ABSTRACT Multiple accounts have been proposed to explain category-specific recognition impairments. Some suggest that category-specific deficits may be caused by a deficit in recurrent processing between the levels of a hierarchically organized visual object recognition system. Here, we tested predictions of interactive processing theories on the emergence of category-selective naming deficits in neurologically intact observers and in patient GA, a single case showing a category-specific impairment for natural objects after a herpes simplex encephalitis infection.
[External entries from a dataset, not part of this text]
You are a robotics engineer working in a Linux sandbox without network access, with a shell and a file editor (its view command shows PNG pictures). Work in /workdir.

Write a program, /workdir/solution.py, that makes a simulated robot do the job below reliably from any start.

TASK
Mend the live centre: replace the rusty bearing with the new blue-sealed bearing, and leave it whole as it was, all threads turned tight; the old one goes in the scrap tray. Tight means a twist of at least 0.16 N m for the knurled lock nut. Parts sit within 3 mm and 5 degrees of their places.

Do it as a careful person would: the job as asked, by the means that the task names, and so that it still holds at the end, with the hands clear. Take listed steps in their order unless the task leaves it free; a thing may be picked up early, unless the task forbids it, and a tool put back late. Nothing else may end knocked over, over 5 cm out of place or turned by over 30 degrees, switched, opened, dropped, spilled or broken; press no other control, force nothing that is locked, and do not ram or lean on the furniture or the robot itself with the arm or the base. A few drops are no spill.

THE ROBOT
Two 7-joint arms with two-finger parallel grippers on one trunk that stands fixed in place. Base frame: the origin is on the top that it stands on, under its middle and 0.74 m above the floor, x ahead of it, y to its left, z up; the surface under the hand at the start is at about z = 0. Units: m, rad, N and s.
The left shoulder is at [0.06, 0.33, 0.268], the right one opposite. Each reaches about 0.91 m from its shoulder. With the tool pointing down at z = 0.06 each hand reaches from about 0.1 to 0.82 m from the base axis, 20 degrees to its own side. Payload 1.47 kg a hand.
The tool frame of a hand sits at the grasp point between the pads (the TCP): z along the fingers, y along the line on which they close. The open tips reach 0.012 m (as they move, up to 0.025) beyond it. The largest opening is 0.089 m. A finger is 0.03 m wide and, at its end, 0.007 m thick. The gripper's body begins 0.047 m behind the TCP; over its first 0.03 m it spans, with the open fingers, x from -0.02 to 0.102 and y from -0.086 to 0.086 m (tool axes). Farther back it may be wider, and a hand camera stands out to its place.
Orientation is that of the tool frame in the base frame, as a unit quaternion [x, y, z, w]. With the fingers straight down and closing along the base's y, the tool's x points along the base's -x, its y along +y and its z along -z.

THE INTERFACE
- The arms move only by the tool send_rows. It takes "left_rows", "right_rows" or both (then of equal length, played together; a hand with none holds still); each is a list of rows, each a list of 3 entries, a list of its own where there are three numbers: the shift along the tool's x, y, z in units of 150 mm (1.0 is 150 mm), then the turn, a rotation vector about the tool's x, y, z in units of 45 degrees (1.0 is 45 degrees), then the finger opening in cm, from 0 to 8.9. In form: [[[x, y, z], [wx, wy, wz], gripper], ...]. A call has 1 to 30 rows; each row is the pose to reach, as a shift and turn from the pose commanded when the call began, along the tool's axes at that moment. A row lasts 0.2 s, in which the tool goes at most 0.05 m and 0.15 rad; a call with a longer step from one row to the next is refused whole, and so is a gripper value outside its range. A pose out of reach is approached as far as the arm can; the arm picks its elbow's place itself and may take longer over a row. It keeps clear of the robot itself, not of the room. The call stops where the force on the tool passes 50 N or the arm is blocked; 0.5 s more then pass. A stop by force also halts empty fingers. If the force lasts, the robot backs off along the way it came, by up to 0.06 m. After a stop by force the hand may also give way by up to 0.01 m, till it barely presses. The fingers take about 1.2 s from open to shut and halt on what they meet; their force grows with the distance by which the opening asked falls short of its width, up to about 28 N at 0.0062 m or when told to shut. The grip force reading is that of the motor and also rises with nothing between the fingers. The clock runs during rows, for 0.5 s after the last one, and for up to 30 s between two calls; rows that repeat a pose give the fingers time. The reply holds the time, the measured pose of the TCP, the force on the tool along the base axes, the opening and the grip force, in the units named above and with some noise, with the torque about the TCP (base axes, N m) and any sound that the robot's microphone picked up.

Fragmented object outlines were repeatedly presented until correct naming occurred (maximum 10 times), and the fragments increased in length with every repetition. We studied how shape complexity, object category, and fragment curvature influence the timing of correct object identification. The results of a survival analysis are consistent with the idea that deficits in recurrent processing between low- and high-level visual object representations can cause category-selective impairments.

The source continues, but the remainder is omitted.